As shown in Figure 7a, the frequency response of the system under different DC currents is measured at a distance of 1 m. And the variation of the −3 dB bandwidth with DC current is shown in Figure 7b. We conducted tests between a DC current of 60 mA and 100 mA. Obviously, the −3 dB bandwidth of the system increases with increasing DC current between 60 mA and 100 mA. The frequency response of the system drops rapidly after the −3 dB bandwidth frequency. When the DC current is 82 mA, the system’s −3 dB bandwidth is 96.5 MHz, and the highest data rate of 210 Mbps can be achieved for error-free communication over short distances.

Under optimal operating conditions, the variation in optical power with distance is shown in Figure 8, and the experiment is carried out within a distance range of 1–100 m. The optical power received by the APD gradually decreases with increasing distance. Among them, at a distance of 1 m, the optical power is 8.21 mW, while at a distance of 100 m, the optical power drops to 17 μW. The experimental results show that this system can achieve error-free communication with a speed of 210 Mbps within 90 m, and the optical power at 90 m is 21.7 μW.

The eye diagrams for distances of 15 m, 30 m, 60 m, and 90 m are shown in Figure 9, with their corresponding Vpp values being 315 mV, 280 mV, 245 mV, and 168 mV, respectively. At a distance of 100 m and a data rate of 205 Mbps, the system experiences a small number of bit errors.
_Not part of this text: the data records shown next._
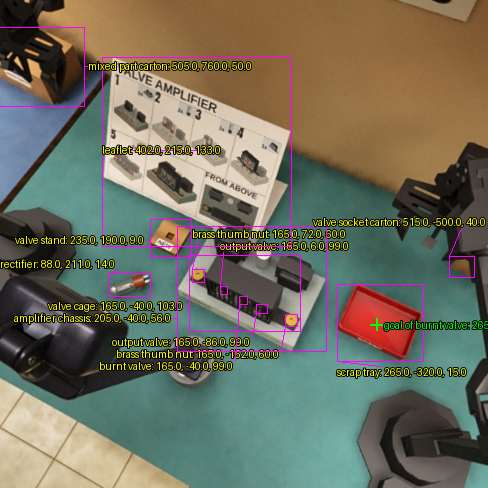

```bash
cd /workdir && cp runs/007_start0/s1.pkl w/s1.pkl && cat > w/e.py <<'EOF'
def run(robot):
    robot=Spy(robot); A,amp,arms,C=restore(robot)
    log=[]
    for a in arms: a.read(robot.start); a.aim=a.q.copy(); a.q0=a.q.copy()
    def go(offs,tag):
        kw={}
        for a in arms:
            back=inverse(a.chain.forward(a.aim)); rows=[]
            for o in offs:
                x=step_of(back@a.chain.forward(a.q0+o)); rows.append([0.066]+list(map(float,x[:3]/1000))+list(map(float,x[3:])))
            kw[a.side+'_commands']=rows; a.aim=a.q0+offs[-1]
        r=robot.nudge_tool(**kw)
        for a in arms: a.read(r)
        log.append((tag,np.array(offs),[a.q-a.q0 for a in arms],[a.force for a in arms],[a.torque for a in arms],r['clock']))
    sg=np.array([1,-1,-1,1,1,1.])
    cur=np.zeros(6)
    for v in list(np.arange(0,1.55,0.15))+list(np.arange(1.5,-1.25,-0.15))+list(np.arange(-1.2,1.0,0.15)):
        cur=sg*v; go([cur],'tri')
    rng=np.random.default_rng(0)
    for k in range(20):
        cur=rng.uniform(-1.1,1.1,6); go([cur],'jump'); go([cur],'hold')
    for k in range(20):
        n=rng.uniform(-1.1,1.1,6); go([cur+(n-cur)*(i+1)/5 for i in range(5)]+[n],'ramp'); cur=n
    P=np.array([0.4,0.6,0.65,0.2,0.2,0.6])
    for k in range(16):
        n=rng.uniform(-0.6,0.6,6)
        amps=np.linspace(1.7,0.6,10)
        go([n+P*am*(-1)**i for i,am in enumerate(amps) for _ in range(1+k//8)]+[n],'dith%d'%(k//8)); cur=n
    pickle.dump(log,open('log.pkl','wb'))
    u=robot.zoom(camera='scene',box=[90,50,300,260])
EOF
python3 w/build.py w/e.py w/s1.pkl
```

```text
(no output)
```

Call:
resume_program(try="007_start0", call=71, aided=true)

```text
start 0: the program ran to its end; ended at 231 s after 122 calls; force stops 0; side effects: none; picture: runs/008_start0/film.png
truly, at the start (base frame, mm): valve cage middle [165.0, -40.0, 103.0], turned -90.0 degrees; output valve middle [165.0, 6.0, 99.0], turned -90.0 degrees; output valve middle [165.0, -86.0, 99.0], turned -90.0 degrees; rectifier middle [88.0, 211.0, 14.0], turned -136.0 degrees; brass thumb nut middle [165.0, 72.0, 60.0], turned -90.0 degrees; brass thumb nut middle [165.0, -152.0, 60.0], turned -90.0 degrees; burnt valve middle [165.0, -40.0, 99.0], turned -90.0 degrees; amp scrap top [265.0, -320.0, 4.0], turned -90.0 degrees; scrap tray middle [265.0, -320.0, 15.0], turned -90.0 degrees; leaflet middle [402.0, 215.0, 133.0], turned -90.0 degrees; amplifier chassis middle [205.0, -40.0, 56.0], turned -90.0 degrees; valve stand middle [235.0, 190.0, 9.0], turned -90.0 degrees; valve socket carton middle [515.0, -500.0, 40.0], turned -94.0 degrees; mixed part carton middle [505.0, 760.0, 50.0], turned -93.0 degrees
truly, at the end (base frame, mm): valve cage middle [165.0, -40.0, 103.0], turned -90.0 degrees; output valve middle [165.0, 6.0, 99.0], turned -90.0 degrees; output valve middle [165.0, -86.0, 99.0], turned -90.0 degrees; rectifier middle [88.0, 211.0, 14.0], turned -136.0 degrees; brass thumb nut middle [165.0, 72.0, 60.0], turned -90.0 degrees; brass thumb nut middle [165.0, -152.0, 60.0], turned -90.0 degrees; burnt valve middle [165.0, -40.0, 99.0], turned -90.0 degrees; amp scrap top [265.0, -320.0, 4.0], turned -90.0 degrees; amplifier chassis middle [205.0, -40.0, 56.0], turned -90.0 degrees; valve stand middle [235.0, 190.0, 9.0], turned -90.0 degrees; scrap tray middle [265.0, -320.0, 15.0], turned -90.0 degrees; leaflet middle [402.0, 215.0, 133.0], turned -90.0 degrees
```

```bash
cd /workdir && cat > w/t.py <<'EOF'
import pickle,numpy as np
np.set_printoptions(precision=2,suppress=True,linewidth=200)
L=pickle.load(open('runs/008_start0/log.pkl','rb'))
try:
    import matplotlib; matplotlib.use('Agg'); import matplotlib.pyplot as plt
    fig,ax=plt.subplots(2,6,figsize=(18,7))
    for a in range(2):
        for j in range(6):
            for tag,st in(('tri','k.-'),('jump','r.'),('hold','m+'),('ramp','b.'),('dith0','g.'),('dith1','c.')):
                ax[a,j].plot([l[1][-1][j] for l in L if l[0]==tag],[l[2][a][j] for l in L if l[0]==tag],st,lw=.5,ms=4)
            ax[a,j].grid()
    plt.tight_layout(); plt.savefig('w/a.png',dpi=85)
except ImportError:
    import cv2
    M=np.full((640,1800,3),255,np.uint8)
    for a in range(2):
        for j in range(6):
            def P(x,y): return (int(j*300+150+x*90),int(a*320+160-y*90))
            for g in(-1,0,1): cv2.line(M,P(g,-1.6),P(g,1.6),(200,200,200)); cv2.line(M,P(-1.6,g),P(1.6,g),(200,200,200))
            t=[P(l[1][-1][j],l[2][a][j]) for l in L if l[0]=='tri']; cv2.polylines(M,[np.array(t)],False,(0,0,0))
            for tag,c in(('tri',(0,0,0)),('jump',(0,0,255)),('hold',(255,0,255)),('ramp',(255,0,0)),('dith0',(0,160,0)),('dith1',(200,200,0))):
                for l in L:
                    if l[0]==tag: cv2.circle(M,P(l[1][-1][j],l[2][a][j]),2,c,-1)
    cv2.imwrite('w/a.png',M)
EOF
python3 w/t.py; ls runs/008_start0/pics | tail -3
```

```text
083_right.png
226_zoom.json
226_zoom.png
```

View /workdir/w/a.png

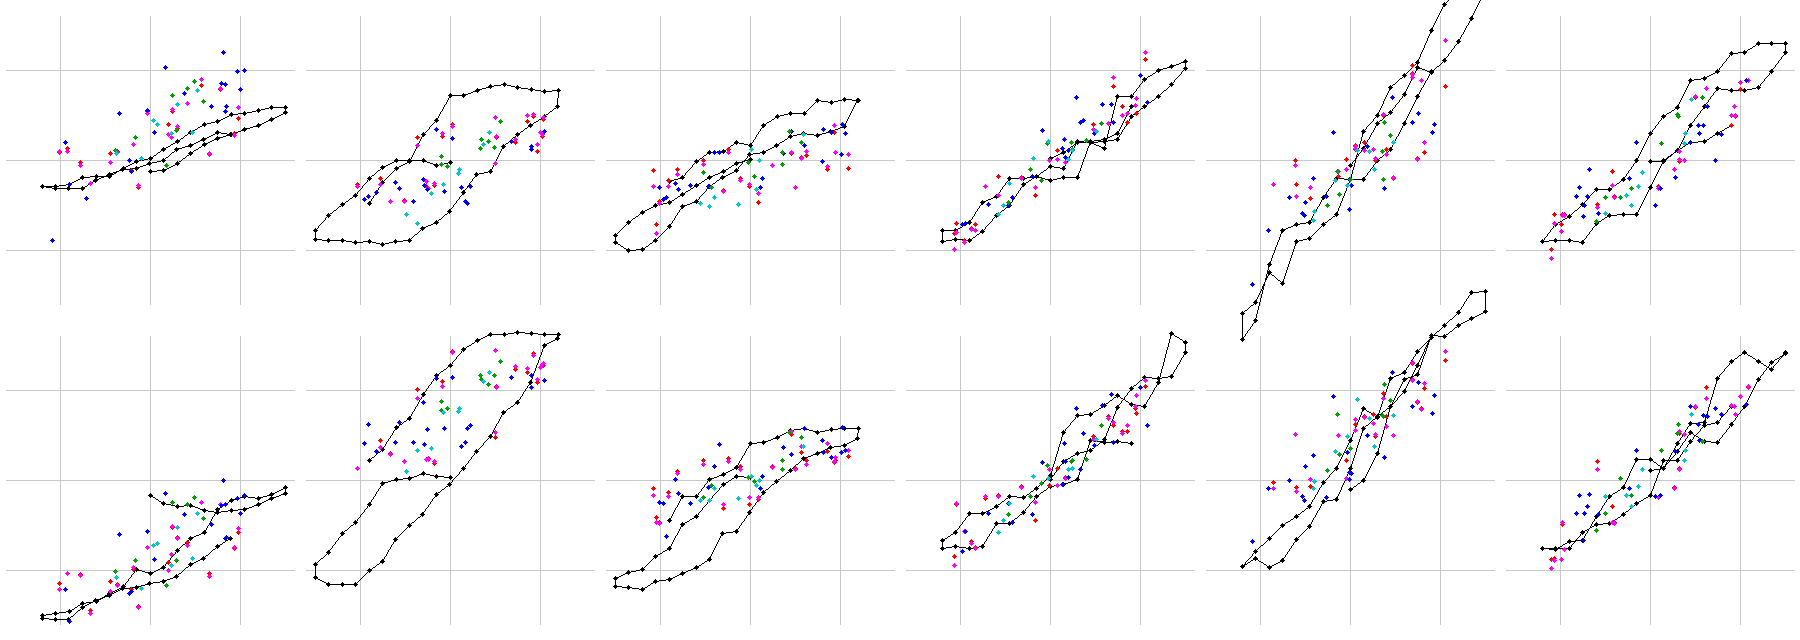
Error-free communication can be achieved at a maximum data rate of 190 Mbps. Figure 10 and Figure 11 show the BER and eye diagrams at different data rates at a distance of 100 m.

4. Conclusions

In this paper, we establish a VLC system based on a mini-LED with a reflective cup that achieves a communication range beyond 100 m. The redesigned reflective cup effectively collects and collimates most of the light, enabling error-free communication at a distance of 90 m with a data rate of 210 Mbps, and at 100 m with a data rate of 190 Mbps. As far as we know, this is the first investigation of a long-distance VLC system utilizing a mini-LED. The reflective cup offers advantages like excellent efficiency, affordability, and a straightforward design. This study provides significant reference value for UWOC systems, which includes improving the efficiency of systems, increasing the communication distance, and reducing costs and complexity.